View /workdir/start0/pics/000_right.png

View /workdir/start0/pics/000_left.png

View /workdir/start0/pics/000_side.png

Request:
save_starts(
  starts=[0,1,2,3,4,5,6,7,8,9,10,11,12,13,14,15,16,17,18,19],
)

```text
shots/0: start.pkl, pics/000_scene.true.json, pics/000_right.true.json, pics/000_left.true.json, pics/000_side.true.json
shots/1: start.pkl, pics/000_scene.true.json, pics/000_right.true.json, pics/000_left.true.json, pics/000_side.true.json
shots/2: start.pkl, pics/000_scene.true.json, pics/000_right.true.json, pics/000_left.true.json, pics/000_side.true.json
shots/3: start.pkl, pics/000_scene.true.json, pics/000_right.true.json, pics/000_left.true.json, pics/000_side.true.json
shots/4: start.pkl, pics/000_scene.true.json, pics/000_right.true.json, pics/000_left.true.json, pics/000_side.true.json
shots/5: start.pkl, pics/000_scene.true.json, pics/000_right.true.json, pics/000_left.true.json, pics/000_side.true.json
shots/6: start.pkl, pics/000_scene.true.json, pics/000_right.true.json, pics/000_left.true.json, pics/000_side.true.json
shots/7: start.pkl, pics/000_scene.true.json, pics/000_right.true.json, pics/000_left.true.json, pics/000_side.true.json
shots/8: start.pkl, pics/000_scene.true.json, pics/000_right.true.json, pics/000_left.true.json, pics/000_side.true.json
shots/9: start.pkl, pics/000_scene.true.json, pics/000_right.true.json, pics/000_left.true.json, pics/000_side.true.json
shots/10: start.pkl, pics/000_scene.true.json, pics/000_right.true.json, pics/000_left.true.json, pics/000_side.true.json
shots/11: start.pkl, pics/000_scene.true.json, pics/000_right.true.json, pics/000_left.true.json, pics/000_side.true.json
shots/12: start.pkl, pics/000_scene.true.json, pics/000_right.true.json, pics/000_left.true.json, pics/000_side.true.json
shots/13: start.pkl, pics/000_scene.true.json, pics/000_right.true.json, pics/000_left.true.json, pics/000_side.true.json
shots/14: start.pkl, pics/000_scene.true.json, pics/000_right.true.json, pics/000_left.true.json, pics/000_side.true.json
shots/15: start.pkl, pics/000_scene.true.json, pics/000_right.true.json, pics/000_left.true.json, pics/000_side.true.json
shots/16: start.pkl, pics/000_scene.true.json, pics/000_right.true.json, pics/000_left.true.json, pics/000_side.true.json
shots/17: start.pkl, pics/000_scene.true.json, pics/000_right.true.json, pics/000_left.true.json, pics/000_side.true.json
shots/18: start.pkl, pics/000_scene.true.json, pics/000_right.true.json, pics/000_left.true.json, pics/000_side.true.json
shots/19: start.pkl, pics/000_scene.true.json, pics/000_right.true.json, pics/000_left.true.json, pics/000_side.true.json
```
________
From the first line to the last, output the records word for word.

View /workdir/start0/pics/000_right.png

View /workdir/start0/pics/000_left.png

View /workdir/start0/pics/000_side.png

Request:
save_starts(
  starts=[0,1,2,3,4,5,6,7,8,9,10,11,12,13,14,15,16,17,18,19],
)

```text
shots/0: start.pkl, pics/000_scene.true.json, pics/000_right.true.json, pics/000_left.true.json, pics/000_side.true.json
shots/1: start.pkl, pics/000_scene.true.json, pics/000_right.true.json, pics/000_left.true.json, pics/000_side.true.json
shots/2: start.pkl, pics/000_scene.true.json, pics/000_right.true.json, pics/000_left.true.json, pics/000_side.true.json
shots/3: start.pkl, pics/000_scene.true.json, pics/000_right.true.json, pics/000_left.true.json, pics/000_side.true.json
shots/4: start.pkl, pics/000_scene.true.json, pics/000_right.true.json, pics/000_left.true.json, pics/000_side.true.json
shots/5: start.pkl, pics/000_scene.true.json, pics/000_right.true.json, pics/000_left.true.json, pics/000_side.true.json
shots/6: start.pkl, pics/000_scene.true.json, pics/000_right.true.json, pics/000_left.true.json, pics/000_side.true.json
shots/7: start.pkl, pics/000_scene.true.json, pics/000_right.true.json, pics/000_left.true.json, pics/000_side.true.json
shots/8: start.pkl, pics/000_scene.true.json, pics/000_right.true.json, pics/000_left.true.json, pics/000_side.true.json
shots/9: start.pkl, pics/000_scene.true.json, pics/000_right.true.json, pics/000_left.true.json, pics/000_side.true.json
shots/10: start.pkl, pics/000_scene.true.json, pics/000_right.true.json, pics/000_left.true.json, pics/000_side.true.json
shots/11: start.pkl, pics/000_scene.true.json, pics/000_right.true.json, pics/000_left.true.json, pics/000_side.true.json
shots/12: start.pkl, pics/000_scene.true.json, pics/000_right.true.json, pics/000_left.true.json, pics/000_side.true.json
shots/13: start.pkl, pics/000_scene.true.json, pics/000_right.true.json, pics/000_left.true.json, pics/000_side.true.json
shots/14: start.pkl, pics/000_scene.true.json, pics/000_right.true.json, pics/000_left.true.json, pics/000_side.true.json
shots/15: start.pkl, pics/000_scene.true.json, pics/000_right.true.json, pics/000_left.true.json, pics/000_side.true.json
shots/16: start.pkl, pics/000_scene.true.json, pics/000_right.true.json, pics/000_left.true.json, pics/000_side.true.json
shots/17: start.pkl, pics/000_scene.true.json, pics/000_right.true.json, pics/000_left.true.json, pics/000_side.true.json
shots/18: start.pkl, pics/000_scene.true.json, pics/000_right.true.json, pics/000_left.true.json, pics/000_side.true.json
shots/19: start.pkl, pics/000_scene.true.json, pics/000_right.true.json, pics/000_left.true.json, pics/000_side.true.json
```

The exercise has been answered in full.